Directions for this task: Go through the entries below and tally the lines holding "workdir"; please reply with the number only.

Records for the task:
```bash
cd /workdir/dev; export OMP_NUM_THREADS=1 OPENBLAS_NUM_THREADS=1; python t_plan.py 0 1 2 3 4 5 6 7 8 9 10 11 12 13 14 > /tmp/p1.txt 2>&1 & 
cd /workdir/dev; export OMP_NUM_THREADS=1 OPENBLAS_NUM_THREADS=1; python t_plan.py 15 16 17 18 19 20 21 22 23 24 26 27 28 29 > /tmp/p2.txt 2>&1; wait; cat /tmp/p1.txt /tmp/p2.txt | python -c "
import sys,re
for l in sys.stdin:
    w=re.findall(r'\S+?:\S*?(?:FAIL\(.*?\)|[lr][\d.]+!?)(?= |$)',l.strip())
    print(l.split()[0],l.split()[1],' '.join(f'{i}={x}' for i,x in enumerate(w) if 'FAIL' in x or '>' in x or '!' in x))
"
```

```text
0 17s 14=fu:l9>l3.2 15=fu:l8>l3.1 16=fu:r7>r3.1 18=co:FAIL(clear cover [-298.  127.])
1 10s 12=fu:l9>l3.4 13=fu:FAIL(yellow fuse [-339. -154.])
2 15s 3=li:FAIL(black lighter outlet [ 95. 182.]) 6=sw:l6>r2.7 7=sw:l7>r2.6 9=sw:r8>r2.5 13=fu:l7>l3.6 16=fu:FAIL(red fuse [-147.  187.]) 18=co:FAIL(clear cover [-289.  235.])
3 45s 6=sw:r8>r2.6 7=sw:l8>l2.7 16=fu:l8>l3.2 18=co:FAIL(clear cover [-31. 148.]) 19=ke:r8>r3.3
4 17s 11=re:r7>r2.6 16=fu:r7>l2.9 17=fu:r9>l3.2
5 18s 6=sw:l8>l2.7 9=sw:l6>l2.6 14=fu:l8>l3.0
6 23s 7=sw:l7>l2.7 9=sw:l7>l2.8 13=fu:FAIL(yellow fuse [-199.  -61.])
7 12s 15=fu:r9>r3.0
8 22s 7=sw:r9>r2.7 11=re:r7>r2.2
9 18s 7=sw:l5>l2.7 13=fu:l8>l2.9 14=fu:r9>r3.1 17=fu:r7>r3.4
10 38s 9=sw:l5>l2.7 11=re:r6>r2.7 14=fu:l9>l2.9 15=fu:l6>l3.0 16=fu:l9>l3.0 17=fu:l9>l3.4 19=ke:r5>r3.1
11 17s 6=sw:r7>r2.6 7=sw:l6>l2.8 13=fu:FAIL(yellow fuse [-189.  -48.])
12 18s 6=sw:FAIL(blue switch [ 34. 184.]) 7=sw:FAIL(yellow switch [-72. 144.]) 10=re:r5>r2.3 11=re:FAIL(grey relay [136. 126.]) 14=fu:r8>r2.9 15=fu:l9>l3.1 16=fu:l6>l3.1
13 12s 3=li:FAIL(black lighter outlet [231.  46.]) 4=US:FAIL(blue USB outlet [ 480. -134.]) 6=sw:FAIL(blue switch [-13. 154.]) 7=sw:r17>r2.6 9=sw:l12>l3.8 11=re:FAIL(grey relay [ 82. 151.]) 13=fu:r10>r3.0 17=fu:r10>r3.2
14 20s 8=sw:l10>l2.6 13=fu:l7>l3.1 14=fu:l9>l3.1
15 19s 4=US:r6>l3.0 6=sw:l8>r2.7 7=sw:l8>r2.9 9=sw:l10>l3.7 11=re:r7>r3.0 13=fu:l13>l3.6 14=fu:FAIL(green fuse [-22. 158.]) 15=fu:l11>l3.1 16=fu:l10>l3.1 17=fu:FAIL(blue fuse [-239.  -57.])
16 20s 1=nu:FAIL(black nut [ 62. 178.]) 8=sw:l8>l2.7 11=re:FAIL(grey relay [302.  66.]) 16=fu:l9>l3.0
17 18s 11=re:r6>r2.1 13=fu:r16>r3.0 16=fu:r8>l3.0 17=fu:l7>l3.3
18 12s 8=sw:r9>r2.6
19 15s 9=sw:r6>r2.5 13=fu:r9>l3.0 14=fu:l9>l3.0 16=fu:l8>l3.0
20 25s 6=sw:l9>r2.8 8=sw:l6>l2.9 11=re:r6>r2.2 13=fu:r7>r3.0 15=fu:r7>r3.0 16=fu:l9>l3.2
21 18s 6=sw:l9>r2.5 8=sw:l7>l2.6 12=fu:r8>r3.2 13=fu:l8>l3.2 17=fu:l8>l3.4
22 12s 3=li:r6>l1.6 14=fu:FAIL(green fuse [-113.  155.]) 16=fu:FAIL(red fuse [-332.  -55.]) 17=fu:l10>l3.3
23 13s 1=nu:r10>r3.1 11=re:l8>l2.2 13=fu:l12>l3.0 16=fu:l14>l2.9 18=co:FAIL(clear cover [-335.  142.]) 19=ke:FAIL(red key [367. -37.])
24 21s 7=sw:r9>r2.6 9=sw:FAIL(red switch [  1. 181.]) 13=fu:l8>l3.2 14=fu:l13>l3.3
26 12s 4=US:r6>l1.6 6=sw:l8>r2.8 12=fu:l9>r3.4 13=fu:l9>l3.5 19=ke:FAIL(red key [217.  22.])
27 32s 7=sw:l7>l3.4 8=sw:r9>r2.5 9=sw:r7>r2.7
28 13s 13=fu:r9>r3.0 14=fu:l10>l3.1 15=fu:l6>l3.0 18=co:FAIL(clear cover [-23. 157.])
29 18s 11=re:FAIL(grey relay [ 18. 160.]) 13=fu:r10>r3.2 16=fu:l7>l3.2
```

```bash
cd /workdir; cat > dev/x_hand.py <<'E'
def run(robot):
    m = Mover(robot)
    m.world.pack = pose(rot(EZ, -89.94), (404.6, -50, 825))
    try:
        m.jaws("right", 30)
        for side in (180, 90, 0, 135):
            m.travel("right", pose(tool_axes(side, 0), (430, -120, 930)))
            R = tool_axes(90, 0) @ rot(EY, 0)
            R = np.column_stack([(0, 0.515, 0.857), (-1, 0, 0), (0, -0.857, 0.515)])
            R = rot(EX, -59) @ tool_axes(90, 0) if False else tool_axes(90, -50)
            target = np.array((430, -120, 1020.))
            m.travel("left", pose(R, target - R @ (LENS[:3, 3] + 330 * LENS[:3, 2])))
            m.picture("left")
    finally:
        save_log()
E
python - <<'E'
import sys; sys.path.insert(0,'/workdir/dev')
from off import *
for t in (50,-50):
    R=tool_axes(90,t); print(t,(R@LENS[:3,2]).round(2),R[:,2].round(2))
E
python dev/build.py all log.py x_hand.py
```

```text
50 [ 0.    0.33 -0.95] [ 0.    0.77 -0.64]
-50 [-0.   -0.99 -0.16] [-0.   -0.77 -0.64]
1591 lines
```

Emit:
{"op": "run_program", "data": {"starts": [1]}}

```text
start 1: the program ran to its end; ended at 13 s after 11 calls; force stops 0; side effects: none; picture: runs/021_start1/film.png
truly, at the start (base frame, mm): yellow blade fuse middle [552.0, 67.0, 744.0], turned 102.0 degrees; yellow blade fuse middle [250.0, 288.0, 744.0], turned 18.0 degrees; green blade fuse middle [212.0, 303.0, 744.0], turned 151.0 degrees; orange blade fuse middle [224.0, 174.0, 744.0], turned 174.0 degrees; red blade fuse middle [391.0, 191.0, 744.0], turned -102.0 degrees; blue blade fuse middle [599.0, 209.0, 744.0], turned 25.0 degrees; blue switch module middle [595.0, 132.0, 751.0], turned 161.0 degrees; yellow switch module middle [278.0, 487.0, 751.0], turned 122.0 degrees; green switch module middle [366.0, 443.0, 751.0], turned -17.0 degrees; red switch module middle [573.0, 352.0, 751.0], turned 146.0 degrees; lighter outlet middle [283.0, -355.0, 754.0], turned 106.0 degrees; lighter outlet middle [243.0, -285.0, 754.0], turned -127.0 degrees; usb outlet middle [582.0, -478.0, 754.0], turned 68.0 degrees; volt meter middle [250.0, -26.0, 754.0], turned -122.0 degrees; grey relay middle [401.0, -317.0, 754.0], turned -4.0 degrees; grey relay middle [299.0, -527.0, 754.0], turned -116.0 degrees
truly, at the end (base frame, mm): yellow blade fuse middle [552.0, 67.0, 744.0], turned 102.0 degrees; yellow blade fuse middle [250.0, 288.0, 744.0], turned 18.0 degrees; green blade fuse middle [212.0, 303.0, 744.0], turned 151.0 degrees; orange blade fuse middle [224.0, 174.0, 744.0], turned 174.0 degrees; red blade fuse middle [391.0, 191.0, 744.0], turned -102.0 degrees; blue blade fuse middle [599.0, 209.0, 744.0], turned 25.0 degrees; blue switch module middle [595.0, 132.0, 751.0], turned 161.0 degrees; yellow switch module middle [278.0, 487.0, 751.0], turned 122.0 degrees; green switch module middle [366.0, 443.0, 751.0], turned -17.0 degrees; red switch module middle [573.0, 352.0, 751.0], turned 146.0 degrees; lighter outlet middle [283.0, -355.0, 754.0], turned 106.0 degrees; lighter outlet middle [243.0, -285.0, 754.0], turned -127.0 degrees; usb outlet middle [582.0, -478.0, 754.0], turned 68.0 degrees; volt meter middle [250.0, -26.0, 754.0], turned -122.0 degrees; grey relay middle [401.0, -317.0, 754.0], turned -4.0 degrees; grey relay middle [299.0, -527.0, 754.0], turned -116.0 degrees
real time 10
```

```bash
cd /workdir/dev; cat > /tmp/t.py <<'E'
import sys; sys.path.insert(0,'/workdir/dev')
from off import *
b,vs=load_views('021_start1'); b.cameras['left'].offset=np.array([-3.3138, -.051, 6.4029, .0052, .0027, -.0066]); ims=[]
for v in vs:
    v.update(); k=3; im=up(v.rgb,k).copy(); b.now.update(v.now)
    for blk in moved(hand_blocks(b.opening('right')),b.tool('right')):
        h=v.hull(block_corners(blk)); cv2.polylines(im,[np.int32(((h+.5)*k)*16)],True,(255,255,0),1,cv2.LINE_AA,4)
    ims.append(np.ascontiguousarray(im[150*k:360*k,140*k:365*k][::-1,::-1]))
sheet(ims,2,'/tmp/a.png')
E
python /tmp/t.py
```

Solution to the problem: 6